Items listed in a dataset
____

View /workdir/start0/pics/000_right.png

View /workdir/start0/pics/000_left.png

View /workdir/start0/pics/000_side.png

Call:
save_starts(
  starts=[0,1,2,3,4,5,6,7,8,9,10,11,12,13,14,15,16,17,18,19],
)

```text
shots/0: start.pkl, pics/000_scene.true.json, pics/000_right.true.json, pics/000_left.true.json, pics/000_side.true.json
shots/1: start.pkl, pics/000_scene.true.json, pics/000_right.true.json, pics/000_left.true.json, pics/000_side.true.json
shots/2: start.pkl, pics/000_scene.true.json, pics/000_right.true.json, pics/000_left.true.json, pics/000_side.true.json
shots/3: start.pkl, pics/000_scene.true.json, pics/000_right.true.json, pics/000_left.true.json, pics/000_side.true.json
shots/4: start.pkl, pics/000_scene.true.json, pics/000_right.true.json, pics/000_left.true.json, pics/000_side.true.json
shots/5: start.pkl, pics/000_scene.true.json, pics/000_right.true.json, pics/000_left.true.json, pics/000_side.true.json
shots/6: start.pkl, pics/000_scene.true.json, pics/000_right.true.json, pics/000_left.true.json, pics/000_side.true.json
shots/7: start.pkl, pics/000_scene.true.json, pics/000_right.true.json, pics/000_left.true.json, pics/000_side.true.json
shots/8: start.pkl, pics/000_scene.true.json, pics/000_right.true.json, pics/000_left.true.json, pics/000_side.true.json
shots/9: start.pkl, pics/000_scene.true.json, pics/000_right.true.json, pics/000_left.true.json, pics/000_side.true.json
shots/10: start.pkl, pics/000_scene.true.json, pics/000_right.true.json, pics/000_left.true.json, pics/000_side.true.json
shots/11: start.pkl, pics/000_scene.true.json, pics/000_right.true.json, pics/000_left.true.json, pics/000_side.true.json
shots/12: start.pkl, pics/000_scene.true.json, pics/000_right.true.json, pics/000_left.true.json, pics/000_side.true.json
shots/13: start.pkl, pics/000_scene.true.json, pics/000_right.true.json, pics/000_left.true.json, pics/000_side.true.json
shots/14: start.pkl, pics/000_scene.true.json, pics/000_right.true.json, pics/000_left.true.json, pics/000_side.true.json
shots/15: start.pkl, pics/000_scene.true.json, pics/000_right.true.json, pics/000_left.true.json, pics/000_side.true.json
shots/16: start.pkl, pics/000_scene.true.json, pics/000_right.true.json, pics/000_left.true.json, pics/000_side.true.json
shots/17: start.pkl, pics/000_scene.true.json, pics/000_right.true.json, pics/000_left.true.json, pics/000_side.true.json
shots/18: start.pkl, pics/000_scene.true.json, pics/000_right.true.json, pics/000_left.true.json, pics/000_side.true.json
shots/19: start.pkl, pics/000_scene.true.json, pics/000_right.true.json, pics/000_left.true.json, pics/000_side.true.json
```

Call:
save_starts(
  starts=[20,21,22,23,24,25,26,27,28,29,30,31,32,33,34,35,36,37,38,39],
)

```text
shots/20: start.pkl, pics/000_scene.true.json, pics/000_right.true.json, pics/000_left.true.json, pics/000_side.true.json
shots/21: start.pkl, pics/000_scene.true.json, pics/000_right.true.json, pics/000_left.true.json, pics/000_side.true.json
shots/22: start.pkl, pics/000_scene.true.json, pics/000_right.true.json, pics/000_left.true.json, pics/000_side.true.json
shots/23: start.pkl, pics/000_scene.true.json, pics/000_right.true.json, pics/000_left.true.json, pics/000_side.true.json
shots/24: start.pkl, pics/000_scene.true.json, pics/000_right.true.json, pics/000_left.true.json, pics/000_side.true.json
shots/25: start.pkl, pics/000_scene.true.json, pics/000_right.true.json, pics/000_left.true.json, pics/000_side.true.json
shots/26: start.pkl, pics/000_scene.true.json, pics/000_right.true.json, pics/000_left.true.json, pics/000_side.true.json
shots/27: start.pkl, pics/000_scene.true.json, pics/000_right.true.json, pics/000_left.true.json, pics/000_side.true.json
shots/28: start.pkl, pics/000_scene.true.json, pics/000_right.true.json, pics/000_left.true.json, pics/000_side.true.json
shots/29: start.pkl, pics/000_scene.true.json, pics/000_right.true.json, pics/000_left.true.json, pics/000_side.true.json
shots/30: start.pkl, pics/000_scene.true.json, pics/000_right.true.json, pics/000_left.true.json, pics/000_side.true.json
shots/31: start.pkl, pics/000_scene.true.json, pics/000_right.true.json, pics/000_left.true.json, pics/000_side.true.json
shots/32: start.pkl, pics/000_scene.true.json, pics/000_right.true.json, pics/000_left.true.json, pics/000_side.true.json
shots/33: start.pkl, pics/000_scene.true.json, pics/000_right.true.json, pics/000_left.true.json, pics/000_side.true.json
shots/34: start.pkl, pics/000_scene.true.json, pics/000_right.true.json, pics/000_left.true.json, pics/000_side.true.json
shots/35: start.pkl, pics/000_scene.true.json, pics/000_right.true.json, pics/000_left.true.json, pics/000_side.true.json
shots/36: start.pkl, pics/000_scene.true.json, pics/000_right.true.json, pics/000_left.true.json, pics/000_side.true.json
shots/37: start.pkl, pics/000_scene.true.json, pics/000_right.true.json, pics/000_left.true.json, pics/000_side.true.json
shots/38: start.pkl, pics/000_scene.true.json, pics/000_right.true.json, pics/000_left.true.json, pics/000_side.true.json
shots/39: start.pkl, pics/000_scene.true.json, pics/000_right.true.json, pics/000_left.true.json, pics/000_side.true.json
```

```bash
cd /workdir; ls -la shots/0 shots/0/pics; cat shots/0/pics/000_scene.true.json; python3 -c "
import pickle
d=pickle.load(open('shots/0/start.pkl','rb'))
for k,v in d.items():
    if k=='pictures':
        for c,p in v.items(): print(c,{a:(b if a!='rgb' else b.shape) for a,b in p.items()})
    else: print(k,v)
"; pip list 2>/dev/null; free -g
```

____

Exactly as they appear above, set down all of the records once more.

View /workdir/start0/pics/000_right.png

View /workdir/start0/pics/000_left.png

View /workdir/start0/pics/000_side.png

Call:
save_starts(
  starts=[0,1,2,3,4,5,6,7,8,9,10,11,12,13,14,15,16,17,18,19],
)

```text
shots/0: start.pkl, pics/000_scene.true.json, pics/000_right.true.json, pics/000_left.true.json, pics/000_side.true.json
shots/1: start.pkl, pics/000_scene.true.json, pics/000_right.true.json, pics/000_left.true.json, pics/000_side.true.json
shots/2: start.pkl, pics/000_scene.true.json, pics/000_right.true.json, pics/000_left.true.json, pics/000_side.true.json
shots/3: start.pkl, pics/000_scene.true.json, pics/000_right.true.json, pics/000_left.true.json, pics/000_side.true.json
shots/4: start.pkl, pics/000_scene.true.json, pics/000_right.true.json, pics/000_left.true.json, pics/000_side.true.json
shots/5: start.pkl, pics/000_scene.true.json, pics/000_right.true.json, pics/000_left.true.json, pics/000_side.true.json
shots/6: start.pkl, pics/000_scene.true.json, pics/000_right.true.json, pics/000_left.true.json, pics/000_side.true.json
shots/7: start.pkl, pics/000_scene.true.json, pics/000_right.true.json, pics/000_left.true.json, pics/000_side.true.json
shots/8: start.pkl, pics/000_scene.true.json, pics/000_right.true.json, pics/000_left.true.json, pics/000_side.true.json
shots/9: start.pkl, pics/000_scene.true.json, pics/000_right.true.json, pics/000_left.true.json, pics/000_side.true.json
shots/10: start.pkl, pics/000_scene.true.json, pics/000_right.true.json, pics/000_left.true.json, pics/000_side.true.json
shots/11: start.pkl, pics/000_scene.true.json, pics/000_right.true.json, pics/000_left.true.json, pics/000_side.true.json
shots/12: start.pkl, pics/000_scene.true.json, pics/000_right.true.json, pics/000_left.true.json, pics/000_side.true.json
shots/13: start.pkl, pics/000_scene.true.json, pics/000_right.true.json, pics/000_left.true.json, pics/000_side.true.json
shots/14: start.pkl, pics/000_scene.true.json, pics/000_right.true.json, pics/000_left.true.json, pics/000_side.true.json
shots/15: start.pkl, pics/000_scene.true.json, pics/000_right.true.json, pics/000_left.true.json, pics/000_side.true.json
shots/16: start.pkl, pics/000_scene.true.json, pics/000_right.true.json, pics/000_left.true.json, pics/000_side.true.json
shots/17: start.pkl, pics/000_scene.true.json, pics/000_right.true.json, pics/000_left.true.json, pics/000_side.true.json
shots/18: start.pkl, pics/000_scene.true.json, pics/000_right.true.json, pics/000_left.true.json, pics/000_side.true.json
shots/19: start.pkl, pics/000_scene.true.json, pics/000_right.true.json, pics/000_left.true.json, pics/000_side.true.json
```

Call:
save_starts(
  starts=[20,21,22,23,24,25,26,27,28,29,30,31,32,33,34,35,36,37,38,39],
)

```text
shots/20: start.pkl, pics/000_scene.true.json, pics/000_right.true.json, pics/000_left.true.json, pics/000_side.true.json
shots/21: start.pkl, pics/000_scene.true.json, pics/000_right.true.json, pics/000_left.true.json, pics/000_side.true.json
shots/22: start.pkl, pics/000_scene.true.json, pics/000_right.true.json, pics/000_left.true.json, pics/000_side.true.json
shots/23: start.pkl, pics/000_scene.true.json, pics/000_right.true.json, pics/000_left.true.json, pics/000_side.true.json
shots/24: start.pkl, pics/000_scene.true.json, pics/000_right.true.json, pics/000_left.true.json, pics/000_side.true.json
shots/25: start.pkl, pics/000_scene.true.json, pics/000_right.true.json, pics/000_left.true.json, pics/000_side.true.json
shots/26: start.pkl, pics/000_scene.true.json, pics/000_right.true.json, pics/000_left.true.json, pics/000_side.true.json
shots/27: start.pkl, pics/000_scene.true.json, pics/000_right.true.json, pics/000_left.true.json, pics/000_side.true.json
shots/28: start.pkl, pics/000_scene.true.json, pics/000_right.true.json, pics/000_left.true.json, pics/000_side.true.json
shots/29: start.pkl, pics/000_scene.true.json, pics/000_right.true.json, pics/000_left.true.json, pics/000_side.true.json
shots/30: start.pkl, pics/000_scene.true.json, pics/000_right.true.json, pics/000_left.true.json, pics/000_side.true.json
shots/31: start.pkl, pics/000_scene.true.json, pics/000_right.true.json, pics/000_left.true.json, pics/000_side.true.json
shots/32: start.pkl, pics/000_scene.true.json, pics/000_right.true.json, pics/000_left.true.json, pics/000_side.true.json
shots/33: start.pkl, pics/000_scene.true.json, pics/000_right.true.json, pics/000_left.true.json, pics/000_side.true.json
shots/34: start.pkl, pics/000_scene.true.json, pics/000_right.true.json, pics/000_left.true.json, pics/000_side.true.json
shots/35: start.pkl, pics/000_scene.true.json, pics/000_right.true.json, pics/000_left.true.json, pics/000_side.true.json
shots/36: start.pkl, pics/000_scene.true.json, pics/000_right.true.json, pics/000_left.true.json, pics/000_side.true.json
shots/37: start.pkl, pics/000_scene.true.json, pics/000_right.true.json, pics/000_left.true.json, pics/000_side.true.json
shots/38: start.pkl, pics/000_scene.true.json, pics/000_right.true.json, pics/000_left.true.json, pics/000_side.true.json
shots/39: start.pkl, pics/000_scene.true.json, pics/000_right.true.json, pics/000_left.true.json, pics/000_side.true.json
```

```bash
cd /workdir; ls -la shots/0 shots/0/pics; cat shots/0/pics/000_scene.true.json; python3 -c "
import pickle
d=pickle.load(open('shots/0/start.pkl','rb'))
for k,v in d.items():
    if k=='pictures':
        for c,p in v.items(): print(c,{a:(b if a!='rgb' else b.shape) for a,b in p.items()})
    else: print(k,v)
"; pip list 2>/dev/null; free -g
```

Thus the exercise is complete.